Он прижал ее к себе.
– Мамочка, дорогая, я ничуть не удивляюсь тому, что Александр тебя любит. Ты же как резиновый мячик – весело подскакиваешь в ответ на любой удар. Поверь, со мной ничего не случится.
– И ты останешься дома? Или снова сбежишь?
– Останусь. Я нужен Александру – это я понял, когда увидел папу. Он уже отдалился от дел и всецело отдался соблюдению китайских традиций и обычаев. Как бы я ни любил Элизабет, бросить Александра я не могу. Всем, что я имею, я обязан ему и тебе. – И Ли улыбнулся: – Вообрази, Элизабет курит!
– Да, ей не хватает чего-то этакого, что есть в табаке, но сигары для нее слишком крепки. Александр заказывает ей сигареты у Джексона в Лондоне. Знаешь, ей тяжело живется. У нее нет никого, кроме Долли.
– Она славная, мама?
– Очень, и такая умненькая! Долли, конечно, не Нелл, – скорее, как дочери Дьюи. Сообразительная, живая, миловидная, она наверняка получит изрядное образование – для девушки ее круга. И выйдет за достойного юношу – разумеется, с одобрения Александра, – и, может быть, подарит ему долгожданных наследников.
Возвращение Ли после стольких лет разлуки до глубины души потрясло Элизабет, которая уже и не мечтала когда-нибудь увидеться с ним вновь. Да, она сразу заметила, что муж явился домой в непривычно благодушном настроении, но приписала это удачной поездке и какой-нибудь новой затее, порожденной его плодовитым воображением. Элизабет даже хотела было полюбопытствовать, что еще он задумал, но не решилась. Александр сразу удалился в ванную смывать дорожную пыль, потом улегся вздремнуть, а когда проснулся, пора было переодеваться к ужину. Тем временем Элизабет накормила Долли ужином, выкупала ее, помогла надеть ночную рубашку и прочла сказку на ночь. Долли обожала сказки и обещала со временем стать страстной читательницей.

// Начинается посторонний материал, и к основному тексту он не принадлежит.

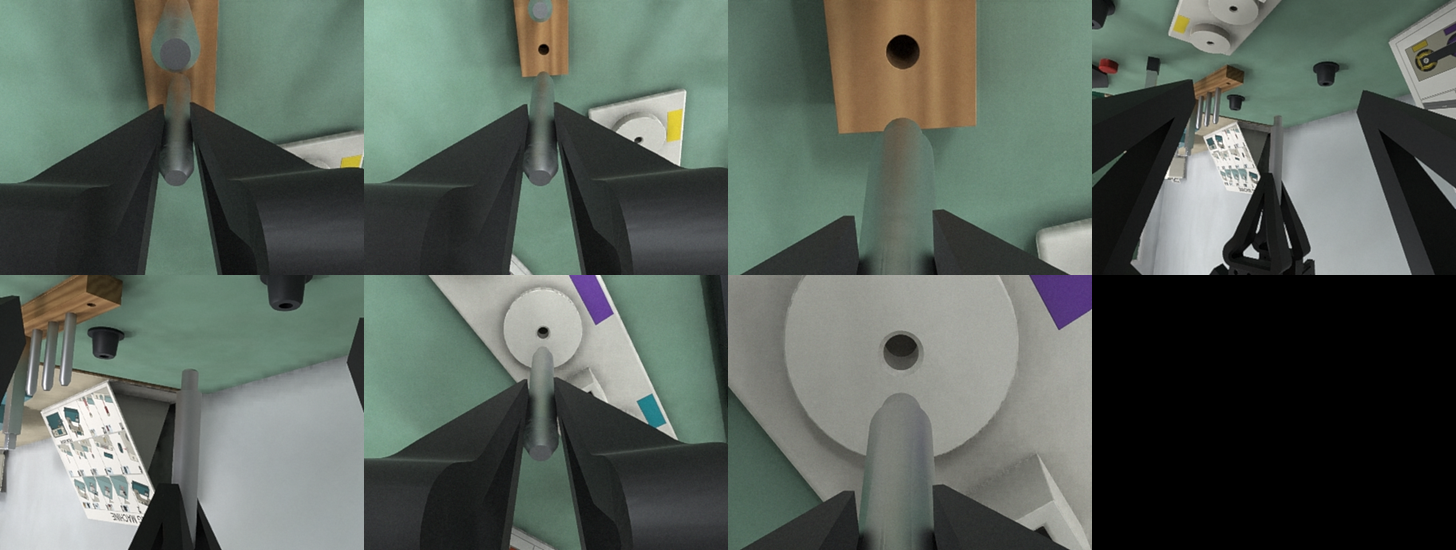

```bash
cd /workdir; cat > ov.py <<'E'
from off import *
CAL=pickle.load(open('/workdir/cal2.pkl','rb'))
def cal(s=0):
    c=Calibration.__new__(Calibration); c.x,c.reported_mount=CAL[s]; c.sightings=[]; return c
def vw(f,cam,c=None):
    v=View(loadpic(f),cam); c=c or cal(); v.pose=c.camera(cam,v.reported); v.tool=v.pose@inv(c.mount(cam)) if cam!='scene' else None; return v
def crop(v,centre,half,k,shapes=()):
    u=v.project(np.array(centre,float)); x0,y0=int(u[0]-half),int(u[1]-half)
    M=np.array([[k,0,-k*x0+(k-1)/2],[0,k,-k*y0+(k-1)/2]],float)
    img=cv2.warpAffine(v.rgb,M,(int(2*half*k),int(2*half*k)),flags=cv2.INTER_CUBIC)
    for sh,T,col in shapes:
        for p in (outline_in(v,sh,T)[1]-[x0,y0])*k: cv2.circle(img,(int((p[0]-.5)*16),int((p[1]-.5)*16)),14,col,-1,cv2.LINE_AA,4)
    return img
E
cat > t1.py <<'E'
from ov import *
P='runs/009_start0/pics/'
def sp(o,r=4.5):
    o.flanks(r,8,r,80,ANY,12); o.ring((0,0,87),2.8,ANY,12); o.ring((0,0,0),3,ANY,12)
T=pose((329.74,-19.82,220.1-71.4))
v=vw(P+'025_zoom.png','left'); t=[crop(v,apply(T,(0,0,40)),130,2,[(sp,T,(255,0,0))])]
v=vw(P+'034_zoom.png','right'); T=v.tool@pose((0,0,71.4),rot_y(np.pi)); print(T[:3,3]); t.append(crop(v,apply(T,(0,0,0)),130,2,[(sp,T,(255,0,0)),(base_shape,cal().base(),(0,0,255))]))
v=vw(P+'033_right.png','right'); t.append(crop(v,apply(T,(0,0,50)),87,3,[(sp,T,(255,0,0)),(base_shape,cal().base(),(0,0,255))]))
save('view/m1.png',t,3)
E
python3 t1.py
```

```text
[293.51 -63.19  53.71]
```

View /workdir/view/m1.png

Девочка была милой и послушной, в самый раз для Элизабет – не вундеркиндом вроде Нелл, не умственно отсталой, как Анна. Ее волосы действительно потемнели, стали светло-русыми, но все так же вились крупными локонами, а в огромных глазах аквамаринового оттенка отражалась безмятежная душа. Ямочки на щечках обозначались при каждой улыбке, а улыбалась Долли непрестанно. Элизабет подарила ей котенка – в порядке опыта, чтобы посмотреть, как малышка будет обращаться со своим питомцем. Кастрированного котенка-мальчика, названного, однако, именем Сюзи, Долли полюбила и вскоре получила еще один подарок – кобелька Банти, тоже кастрированного, вислоухого и ласкового. Каждый вечер оба питомца укладывались вместе с Долли в постель, бок о бок с хозяйкой – к недовольству Нелл, которая настойчиво твердила о глистах, блохах и клещах. На это Элизабет возражала, что животных регулярно купают, что беспокоиться раньше времени не следует и что когда у Нелл будут свои дети, в стерильной обстановке она их вряд ли удержит.